The Design Challenge

Even among other memorial projects in Washington DC, the design of a national World War I Memorial at Pershing Park on Pennsylvania Avenue poses a number of unique challenges:.

  1. Unlike the World War II, Korea and Vietnam memorials on the Mall, the World War I Memorial will commemorate a generation of American servicemen and women who are no longer with us. Thus it will not serve as a place of grieving, like the Vietnam Veterans Memorial, or a place to applaud returning heroes, as the World War II Memorial. This raises particular questions regarding the memorial’s theme, its primary intended audience, and appropriate design style of the memorial.
  2. Again unlike the memorials on the Mall, the World War I Memorial in Pershing Park must serve not only as a war memorial, but also as an attractive, well-functioning urban park. The memorial and park elements must be integrated so that the memorial serves the primary function of the park without overwhelming it, while the park elements are dignified and appropriate to the memorial theme.
  3. Because the memorial does not have a constituency of living veterans, and will not benefit from the natural visitor flow on the Mall, it must be an attractive destination in its own right, yet the features that make it an attraction must contribute to, or at least not distract from, the memorial theme.
  4. Pershing Park overhead with caption2Unlike the Vietnam and Korean War veterans memorials, and to a greater extent than the World War II memorial, the World War I memorial design must take appropriate account of the existing memorial elements and other design features at Pershing Park. The historical and cultural significance of these features is not yet fully understood, adding yet another challenge to a competitive design process whose parameters and constraints have not been definitively articulated.
  5. Underlying all these considerations is the fundamental objective, as instructed by Congress, of properly honoring the service of American forces in World War I, whose collective sacrifice – 116,516 lives lost -- was greater than that of American forces in Korea and Vietnam combined, who are commemorated on the National Mall.

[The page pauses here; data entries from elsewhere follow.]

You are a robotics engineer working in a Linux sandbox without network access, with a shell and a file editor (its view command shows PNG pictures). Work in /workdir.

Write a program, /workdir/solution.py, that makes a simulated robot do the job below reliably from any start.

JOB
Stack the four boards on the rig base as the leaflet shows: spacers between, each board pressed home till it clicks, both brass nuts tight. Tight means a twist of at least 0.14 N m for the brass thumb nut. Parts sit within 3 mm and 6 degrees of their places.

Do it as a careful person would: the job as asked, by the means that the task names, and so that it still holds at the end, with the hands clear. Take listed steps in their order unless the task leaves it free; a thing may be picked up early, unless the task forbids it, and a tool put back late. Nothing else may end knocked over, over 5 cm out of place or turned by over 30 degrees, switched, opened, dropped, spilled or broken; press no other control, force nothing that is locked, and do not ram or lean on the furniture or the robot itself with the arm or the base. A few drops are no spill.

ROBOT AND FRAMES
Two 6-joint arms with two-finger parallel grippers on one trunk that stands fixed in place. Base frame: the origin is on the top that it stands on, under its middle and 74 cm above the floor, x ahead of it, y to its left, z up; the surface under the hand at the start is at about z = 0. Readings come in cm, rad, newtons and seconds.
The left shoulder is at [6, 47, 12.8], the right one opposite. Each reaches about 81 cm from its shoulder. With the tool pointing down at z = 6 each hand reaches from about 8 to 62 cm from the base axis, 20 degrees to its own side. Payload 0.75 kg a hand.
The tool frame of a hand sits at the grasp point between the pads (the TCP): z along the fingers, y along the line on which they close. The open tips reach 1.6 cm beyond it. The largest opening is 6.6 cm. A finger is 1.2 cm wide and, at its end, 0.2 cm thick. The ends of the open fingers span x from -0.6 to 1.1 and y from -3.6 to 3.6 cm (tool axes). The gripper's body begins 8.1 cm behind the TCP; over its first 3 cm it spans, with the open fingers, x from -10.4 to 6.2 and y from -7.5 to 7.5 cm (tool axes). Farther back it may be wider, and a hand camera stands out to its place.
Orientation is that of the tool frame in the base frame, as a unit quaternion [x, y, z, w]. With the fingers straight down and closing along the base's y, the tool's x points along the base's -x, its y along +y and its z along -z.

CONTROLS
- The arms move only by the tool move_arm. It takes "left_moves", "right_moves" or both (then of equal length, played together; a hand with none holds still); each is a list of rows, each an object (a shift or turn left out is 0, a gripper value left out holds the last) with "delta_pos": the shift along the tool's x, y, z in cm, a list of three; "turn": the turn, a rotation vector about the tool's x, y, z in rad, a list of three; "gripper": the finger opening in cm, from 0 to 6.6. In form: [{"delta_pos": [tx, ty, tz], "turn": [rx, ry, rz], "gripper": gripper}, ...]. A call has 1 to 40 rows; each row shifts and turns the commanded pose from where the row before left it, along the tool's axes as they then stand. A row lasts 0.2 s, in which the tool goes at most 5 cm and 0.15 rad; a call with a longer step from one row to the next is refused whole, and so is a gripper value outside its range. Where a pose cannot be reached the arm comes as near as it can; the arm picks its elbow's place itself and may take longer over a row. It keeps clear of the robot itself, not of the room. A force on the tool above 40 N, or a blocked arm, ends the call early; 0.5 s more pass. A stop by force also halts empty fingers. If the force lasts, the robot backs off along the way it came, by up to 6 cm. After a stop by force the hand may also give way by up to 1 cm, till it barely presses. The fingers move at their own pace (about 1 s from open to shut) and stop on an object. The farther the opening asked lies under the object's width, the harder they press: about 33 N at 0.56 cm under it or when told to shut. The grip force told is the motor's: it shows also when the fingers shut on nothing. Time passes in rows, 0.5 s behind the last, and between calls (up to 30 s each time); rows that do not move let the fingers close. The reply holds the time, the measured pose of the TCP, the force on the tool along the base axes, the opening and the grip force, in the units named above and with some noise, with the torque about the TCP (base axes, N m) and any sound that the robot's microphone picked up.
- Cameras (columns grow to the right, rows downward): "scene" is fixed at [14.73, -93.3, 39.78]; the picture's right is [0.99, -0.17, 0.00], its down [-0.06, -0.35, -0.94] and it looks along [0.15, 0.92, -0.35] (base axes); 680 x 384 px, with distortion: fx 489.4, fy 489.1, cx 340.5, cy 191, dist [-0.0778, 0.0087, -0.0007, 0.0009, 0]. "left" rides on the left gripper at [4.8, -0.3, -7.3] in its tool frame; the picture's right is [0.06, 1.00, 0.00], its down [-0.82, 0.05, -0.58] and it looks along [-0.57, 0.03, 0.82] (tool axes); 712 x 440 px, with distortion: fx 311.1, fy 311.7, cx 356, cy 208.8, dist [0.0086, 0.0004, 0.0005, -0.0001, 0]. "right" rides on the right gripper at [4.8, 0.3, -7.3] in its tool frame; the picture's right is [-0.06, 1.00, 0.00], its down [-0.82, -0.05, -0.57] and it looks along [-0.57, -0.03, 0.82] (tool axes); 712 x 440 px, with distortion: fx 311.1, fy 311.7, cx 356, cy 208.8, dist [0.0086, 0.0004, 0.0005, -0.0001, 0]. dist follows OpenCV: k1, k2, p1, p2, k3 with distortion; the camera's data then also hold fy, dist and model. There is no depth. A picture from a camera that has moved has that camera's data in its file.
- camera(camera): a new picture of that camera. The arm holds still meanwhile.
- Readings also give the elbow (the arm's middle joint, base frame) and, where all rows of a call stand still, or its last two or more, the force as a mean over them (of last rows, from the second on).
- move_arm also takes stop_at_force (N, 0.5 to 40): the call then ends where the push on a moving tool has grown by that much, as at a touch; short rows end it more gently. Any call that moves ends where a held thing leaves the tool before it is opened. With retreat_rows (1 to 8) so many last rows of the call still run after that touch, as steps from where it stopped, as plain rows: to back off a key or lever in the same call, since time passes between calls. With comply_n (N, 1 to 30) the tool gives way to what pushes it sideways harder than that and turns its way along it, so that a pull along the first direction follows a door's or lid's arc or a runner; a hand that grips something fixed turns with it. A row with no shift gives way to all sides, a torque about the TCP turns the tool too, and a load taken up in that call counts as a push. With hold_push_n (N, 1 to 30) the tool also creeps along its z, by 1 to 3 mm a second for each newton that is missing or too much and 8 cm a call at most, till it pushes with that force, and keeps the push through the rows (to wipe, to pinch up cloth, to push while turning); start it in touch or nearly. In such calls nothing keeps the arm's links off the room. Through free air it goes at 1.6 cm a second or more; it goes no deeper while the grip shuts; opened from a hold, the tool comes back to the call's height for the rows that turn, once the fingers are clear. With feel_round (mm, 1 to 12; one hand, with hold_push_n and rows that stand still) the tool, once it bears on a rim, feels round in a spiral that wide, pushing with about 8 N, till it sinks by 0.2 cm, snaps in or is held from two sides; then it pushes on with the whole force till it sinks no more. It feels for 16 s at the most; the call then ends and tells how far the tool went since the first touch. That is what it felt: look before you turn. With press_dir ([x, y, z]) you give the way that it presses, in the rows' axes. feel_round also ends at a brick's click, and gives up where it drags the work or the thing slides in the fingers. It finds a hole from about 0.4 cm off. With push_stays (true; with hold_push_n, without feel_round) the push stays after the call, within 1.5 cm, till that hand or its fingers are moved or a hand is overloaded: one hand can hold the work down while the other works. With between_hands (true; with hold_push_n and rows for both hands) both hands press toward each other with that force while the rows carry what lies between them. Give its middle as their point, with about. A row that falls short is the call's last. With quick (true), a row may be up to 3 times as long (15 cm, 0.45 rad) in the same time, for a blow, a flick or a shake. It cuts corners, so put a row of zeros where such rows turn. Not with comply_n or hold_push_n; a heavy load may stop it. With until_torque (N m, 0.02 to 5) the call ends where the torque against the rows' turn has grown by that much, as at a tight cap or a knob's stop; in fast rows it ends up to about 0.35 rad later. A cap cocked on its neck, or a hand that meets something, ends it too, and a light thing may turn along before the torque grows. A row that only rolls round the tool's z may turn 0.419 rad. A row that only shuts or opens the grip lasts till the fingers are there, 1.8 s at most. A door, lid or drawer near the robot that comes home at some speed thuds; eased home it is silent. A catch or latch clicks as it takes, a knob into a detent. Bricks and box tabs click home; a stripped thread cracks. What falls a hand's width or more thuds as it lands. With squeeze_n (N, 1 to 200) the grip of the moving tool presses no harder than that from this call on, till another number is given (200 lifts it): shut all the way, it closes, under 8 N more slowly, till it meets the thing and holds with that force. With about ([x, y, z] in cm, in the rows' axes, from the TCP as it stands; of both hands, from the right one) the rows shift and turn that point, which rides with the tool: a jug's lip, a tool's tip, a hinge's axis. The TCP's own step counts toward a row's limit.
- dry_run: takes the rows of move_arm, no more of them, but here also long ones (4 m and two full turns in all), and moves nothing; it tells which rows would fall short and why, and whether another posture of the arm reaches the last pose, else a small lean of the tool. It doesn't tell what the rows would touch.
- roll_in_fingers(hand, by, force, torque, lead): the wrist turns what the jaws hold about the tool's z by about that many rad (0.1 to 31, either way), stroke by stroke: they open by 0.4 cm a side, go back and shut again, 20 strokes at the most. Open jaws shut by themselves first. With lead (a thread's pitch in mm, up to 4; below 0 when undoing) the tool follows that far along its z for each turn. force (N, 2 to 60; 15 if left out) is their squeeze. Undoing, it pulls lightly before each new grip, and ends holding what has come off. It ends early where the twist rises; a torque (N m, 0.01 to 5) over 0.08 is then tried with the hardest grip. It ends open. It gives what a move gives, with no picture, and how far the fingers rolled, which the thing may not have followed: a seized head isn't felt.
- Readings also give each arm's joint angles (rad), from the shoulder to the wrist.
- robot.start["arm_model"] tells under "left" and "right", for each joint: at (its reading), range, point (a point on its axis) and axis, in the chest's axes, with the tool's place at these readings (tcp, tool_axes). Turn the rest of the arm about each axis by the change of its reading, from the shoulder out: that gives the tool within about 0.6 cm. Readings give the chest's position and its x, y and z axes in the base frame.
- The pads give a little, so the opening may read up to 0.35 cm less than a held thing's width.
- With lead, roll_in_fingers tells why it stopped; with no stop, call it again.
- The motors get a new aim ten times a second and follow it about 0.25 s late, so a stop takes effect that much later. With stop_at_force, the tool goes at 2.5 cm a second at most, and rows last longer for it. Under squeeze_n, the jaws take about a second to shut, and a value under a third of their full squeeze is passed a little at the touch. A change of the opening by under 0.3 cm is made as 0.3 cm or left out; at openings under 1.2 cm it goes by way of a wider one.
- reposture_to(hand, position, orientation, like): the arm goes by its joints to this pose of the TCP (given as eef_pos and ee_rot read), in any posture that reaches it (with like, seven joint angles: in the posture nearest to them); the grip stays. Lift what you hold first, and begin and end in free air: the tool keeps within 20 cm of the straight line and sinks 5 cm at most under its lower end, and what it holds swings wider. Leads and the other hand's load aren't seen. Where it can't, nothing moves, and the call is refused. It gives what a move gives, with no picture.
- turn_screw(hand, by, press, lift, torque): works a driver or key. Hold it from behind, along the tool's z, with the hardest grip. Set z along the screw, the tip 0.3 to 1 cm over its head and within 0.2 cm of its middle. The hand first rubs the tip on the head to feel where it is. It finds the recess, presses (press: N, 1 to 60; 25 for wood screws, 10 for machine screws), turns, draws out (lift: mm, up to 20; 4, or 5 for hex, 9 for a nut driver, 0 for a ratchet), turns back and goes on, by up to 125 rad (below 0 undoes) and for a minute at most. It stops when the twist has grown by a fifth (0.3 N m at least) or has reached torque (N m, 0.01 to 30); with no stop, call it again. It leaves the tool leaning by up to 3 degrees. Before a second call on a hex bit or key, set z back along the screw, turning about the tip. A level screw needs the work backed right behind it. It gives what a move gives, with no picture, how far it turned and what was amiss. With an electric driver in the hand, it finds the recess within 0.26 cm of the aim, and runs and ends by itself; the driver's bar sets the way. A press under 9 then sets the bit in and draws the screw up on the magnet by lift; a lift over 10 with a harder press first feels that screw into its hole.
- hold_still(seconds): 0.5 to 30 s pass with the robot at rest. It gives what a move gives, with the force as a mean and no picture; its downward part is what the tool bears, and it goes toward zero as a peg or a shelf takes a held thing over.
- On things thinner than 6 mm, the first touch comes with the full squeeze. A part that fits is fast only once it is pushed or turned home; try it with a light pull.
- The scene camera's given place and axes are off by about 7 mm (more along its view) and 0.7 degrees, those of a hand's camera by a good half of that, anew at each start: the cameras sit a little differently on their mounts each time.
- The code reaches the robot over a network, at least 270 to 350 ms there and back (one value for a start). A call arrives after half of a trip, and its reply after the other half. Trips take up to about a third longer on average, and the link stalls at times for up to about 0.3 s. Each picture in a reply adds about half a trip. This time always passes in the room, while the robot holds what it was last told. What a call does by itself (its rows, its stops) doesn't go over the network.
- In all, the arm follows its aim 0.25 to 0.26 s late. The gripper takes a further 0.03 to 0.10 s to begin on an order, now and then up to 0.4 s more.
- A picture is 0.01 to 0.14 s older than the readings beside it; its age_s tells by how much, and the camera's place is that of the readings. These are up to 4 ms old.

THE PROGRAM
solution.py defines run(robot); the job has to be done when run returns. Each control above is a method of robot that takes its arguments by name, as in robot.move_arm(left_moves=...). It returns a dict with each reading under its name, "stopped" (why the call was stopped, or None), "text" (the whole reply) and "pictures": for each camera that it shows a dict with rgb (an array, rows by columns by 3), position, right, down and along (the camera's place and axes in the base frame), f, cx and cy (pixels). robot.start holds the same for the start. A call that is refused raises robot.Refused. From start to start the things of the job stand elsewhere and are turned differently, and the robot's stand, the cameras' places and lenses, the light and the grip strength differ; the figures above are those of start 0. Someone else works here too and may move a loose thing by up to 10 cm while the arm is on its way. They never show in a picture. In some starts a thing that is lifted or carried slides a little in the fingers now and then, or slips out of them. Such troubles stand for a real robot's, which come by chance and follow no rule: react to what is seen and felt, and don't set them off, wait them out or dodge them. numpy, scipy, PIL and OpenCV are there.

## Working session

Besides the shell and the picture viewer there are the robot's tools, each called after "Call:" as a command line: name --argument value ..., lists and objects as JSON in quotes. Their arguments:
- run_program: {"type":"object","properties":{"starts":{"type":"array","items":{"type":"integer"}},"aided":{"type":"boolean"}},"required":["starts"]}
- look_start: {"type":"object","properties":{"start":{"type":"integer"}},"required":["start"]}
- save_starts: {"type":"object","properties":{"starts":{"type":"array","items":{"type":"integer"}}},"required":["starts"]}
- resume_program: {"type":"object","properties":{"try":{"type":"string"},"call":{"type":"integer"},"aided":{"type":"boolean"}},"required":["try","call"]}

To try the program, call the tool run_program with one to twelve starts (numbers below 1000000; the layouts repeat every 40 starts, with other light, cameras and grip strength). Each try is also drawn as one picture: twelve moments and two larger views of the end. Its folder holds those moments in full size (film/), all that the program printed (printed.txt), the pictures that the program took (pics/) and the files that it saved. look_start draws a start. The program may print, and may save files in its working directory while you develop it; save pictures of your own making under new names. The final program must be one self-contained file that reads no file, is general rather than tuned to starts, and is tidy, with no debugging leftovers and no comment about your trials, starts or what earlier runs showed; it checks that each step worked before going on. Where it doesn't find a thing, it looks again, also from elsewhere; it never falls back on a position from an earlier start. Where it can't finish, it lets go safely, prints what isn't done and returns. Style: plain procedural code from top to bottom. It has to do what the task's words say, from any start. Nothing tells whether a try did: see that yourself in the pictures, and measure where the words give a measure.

Design Competition Process

In order to have a broad array of concepts for approaching these challenges, the World War I Centennial Commission (the Commission) chose to conduct the World War I Memorial Design Competition as an open, two-stage competition, with no restrictions on eligibility. Stage I was an open call to submit design concepts for evaluation, on an anonymous basis, by the Competition Jury. The Jury selected five design concept finalists to advance to Stage II. In Stage II the designers will continue to define and develop their concepts in consultation with the Commission, the government agencies that will ultimately have design approval authority, and other stakeholders. All procedures, rules and regulations governing the conduct of the World War I Memorial Design Competition are set forth in the Competition Manual.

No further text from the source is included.